The USA's Labor Department has recently reported that retail inflation (Consumer Prices Index - CPI) had climbed up to 6.2% in October.
The country has been dealing with a much higher headline inflation rate since last year, as an immediate impact of the pandemic. In this year, May, the USA had reported a 5% surge in CPI inflation, YoY. The USA Federal Reserve was trying to control this surged rate but has failed.
Inflation rate target
The present inflation rate is the highest in the past 31 years. The US Fed was trying to keep the rate under 2%, but in reality, the economic situation headed south due to multiple factors. This is a massive concern for the country's citizens and analysts.
Supply chain bottlenecks as one of the key reasons
Supply chain bottleneck or a significant fall in supply in the economy is being identified as one of the key reasons behind this inflation rate.

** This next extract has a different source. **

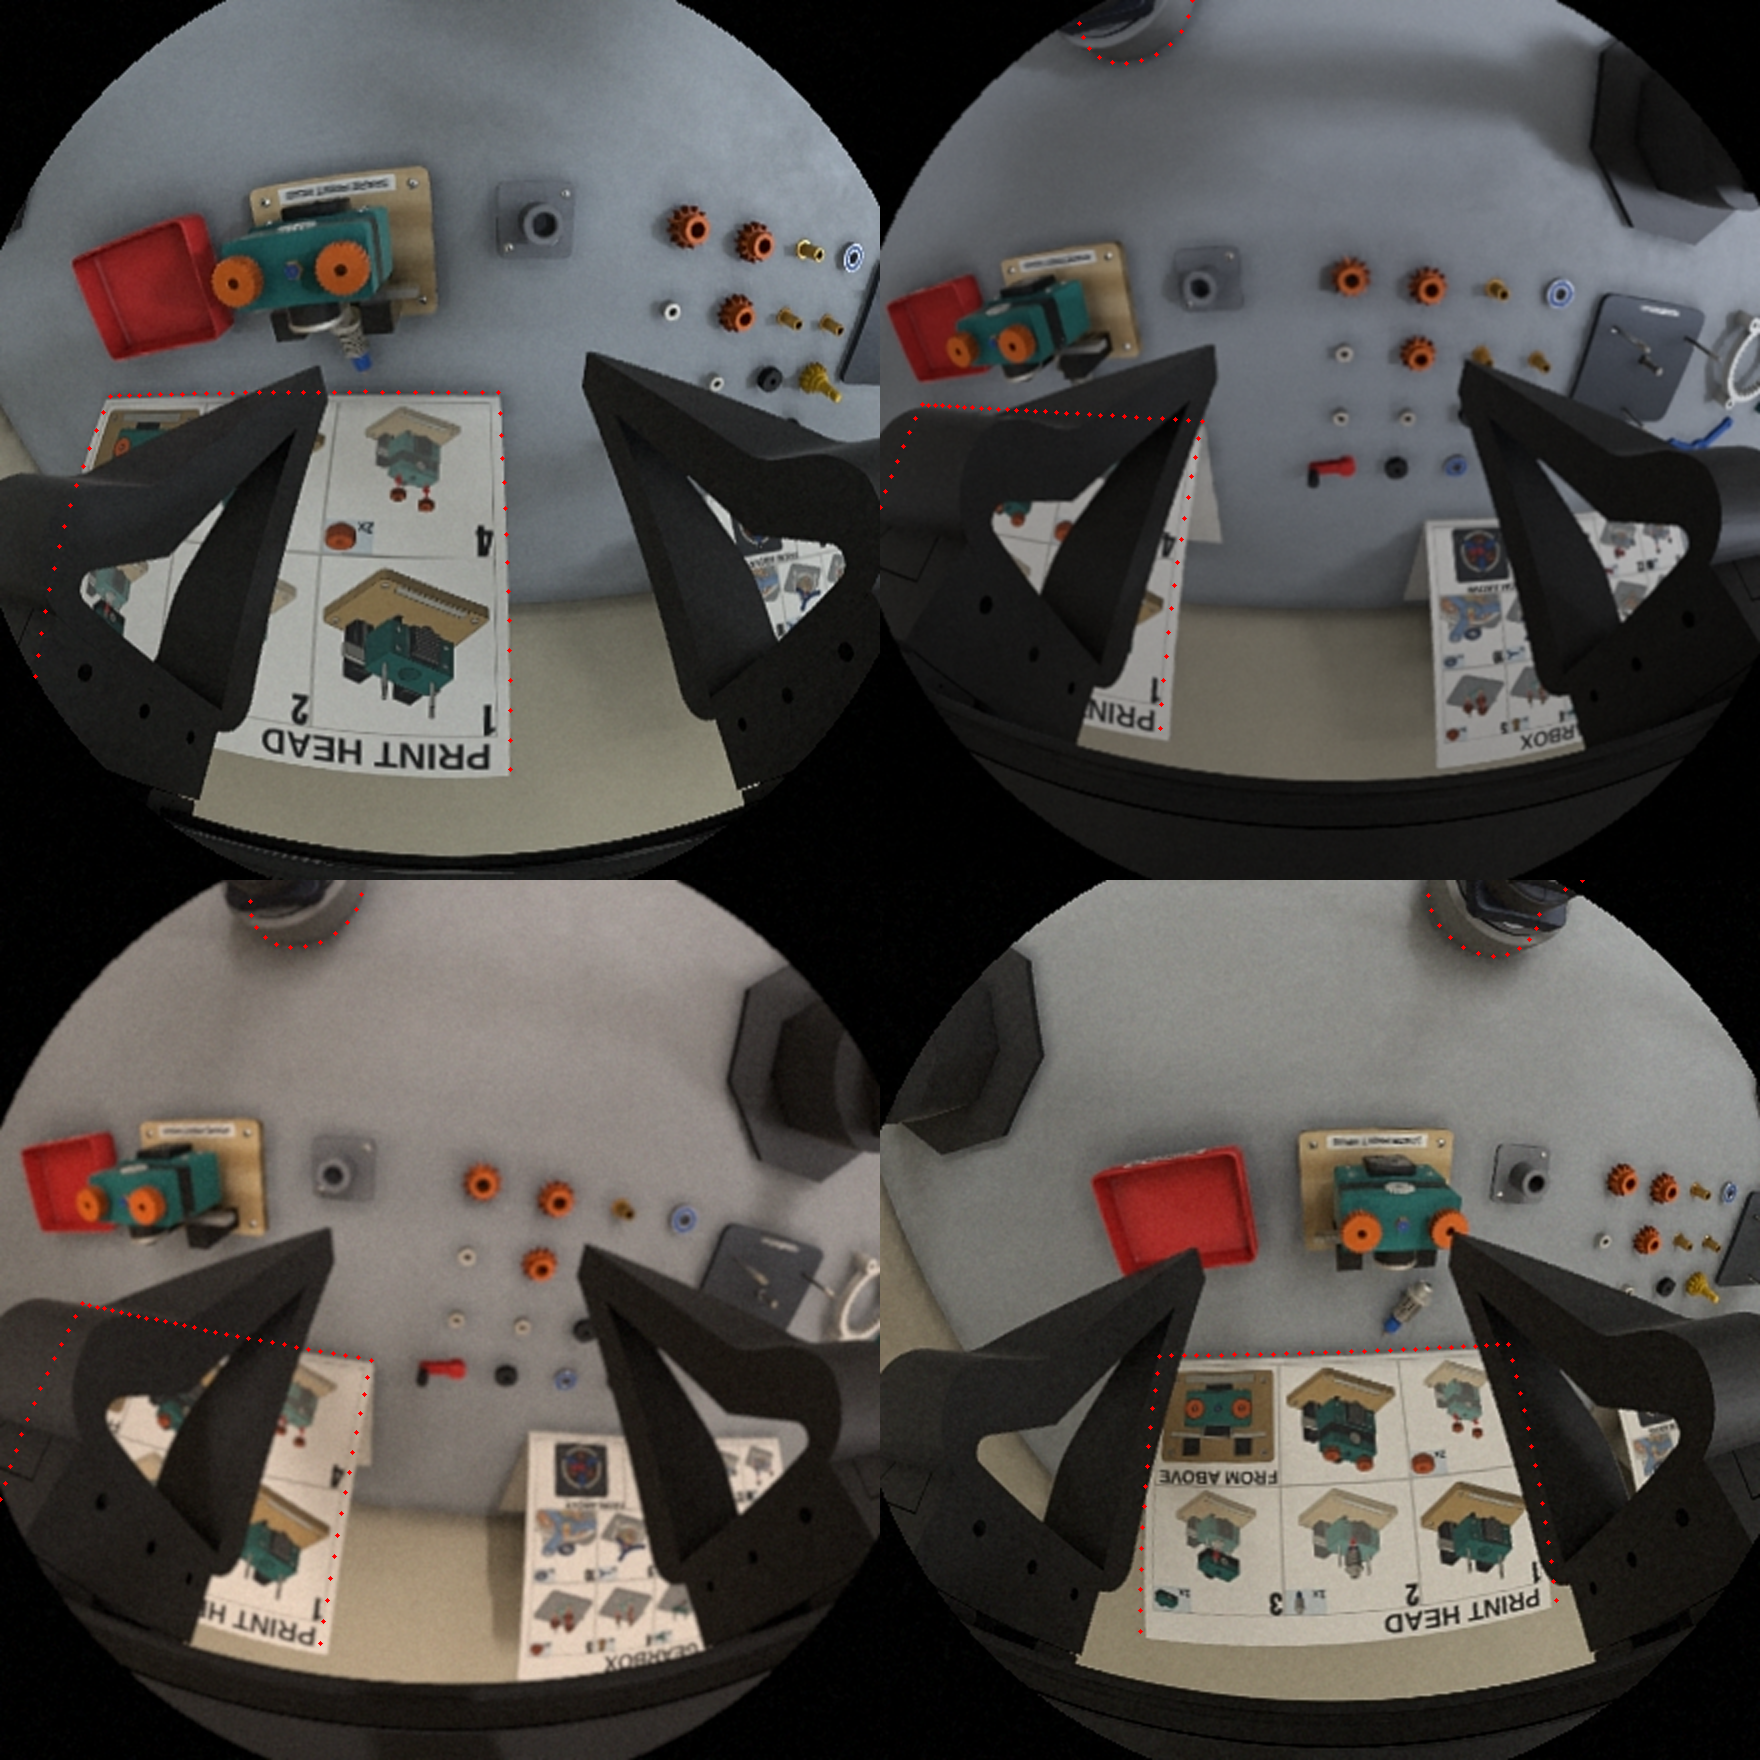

After the hit of the second wave of Covid, demands by the citizen started to ease and got improved. Liquidity infusion in the economy by Fed supported the demand front significantly. Along with that, Fed has been buying $120 billion of worth government-backed bonds, monthly. Additionally, the vaccination drive helped the population to get back to their works. So, with increased demand but a poor supply chain, the balance could not be maintained. The supply chain across the country and globally were bent out of shape. Hence, the CPI inflation surged. CPI is the rise in prices of multiple consumer products in the economy.
The flipside of the coin
Some economists and analysts are thinking that the government's liquidity infusion has contributed to this hike in inflation. As a reason, they are pointing out that, because of the Fed's monetary policy, demand has recovered significantly, but the central bank has failed to ease the supply chain. Many companies had curtailed their employee strengths and reduced production volumes, making a challenge for the supply system. Fed should focus on that now, to keep these sectors running again smoothly, at the pre-pandemic level.
Analysts are also thinking that without an interest rate hike by the Fed, inflation is not going to be controlled soon. Inflation now is making the asset market including gold bullish in the international markets. But the Fed is not so confident about the economic recovery and employment scenario, and does not want to impose a higher interest rate any time soon. The present interest rate is nearly zero, which can also be considered as a reason behind this high inflation rate.